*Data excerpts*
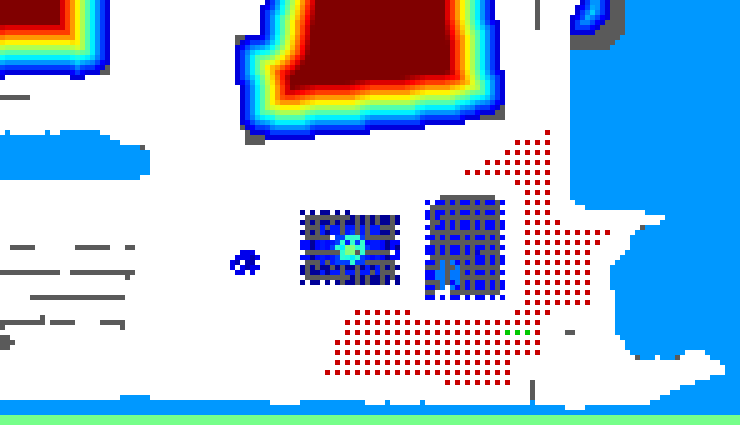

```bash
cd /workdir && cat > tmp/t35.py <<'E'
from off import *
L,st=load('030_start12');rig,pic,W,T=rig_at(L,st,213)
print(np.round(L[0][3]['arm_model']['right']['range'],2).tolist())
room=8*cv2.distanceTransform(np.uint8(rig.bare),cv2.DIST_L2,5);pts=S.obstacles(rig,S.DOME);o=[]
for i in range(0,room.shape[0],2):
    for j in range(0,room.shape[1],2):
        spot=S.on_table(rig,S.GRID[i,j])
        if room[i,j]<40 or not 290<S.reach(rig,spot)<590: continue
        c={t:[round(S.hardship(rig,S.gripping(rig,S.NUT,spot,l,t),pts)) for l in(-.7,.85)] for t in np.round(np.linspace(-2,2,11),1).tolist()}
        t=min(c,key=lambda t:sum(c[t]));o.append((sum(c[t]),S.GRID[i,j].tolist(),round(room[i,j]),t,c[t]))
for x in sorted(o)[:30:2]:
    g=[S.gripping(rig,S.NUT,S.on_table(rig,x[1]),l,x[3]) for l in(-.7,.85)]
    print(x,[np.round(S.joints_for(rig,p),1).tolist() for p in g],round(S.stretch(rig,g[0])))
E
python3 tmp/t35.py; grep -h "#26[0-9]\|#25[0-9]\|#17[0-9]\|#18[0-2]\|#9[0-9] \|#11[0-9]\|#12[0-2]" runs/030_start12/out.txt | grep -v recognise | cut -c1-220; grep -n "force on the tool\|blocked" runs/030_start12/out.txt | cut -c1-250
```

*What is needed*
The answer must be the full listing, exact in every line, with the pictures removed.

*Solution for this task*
```bash
cd /workdir && cat > tmp/t35.py <<'E'
from off import *
L,st=load('030_start12');rig,pic,W,T=rig_at(L,st,213)
print(np.round(L[0][3]['arm_model']['right']['range'],2).tolist())
room=8*cv2.distanceTransform(np.uint8(rig.bare),cv2.DIST_L2,5);pts=S.obstacles(rig,S.DOME);o=[]
for i in range(0,room.shape[0],2):
    for j in range(0,room.shape[1],2):
        spot=S.on_table(rig,S.GRID[i,j])
        if room[i,j]<40 or not 290<S.reach(rig,spot)<590: continue
        c={t:[round(S.hardship(rig,S.gripping(rig,S.NUT,spot,l,t),pts)) for l in(-.7,.85)] for t in np.round(np.linspace(-2,2,11),1).tolist()}
        t=min(c,key=lambda t:sum(c[t]));o.append((sum(c[t]),S.GRID[i,j].tolist(),round(room[i,j]),t,c[t]))
for x in sorted(o)[:30:2]:
    g=[S.gripping(rig,S.NUT,S.on_table(rig,x[1]),l,x[3]) for l in(-.7,.85)]
    print(x,[np.round(S.joints_for(rig,p),1).tolist() for p in g],round(S.stretch(rig,g[0])))
E
python3 tmp/t35.py; grep -h "#26[0-9]\|#25[0-9]\|#17[0-9]\|#18[0-2]\|#9[0-9] \|#11[0-9]\|#12[0-2]" runs/030_start12/out.txt | grep -v recognise | cut -c1-220; grep -n "force on the tool\|blocked" runs/030_start12/out.txt | cut -c1-250
```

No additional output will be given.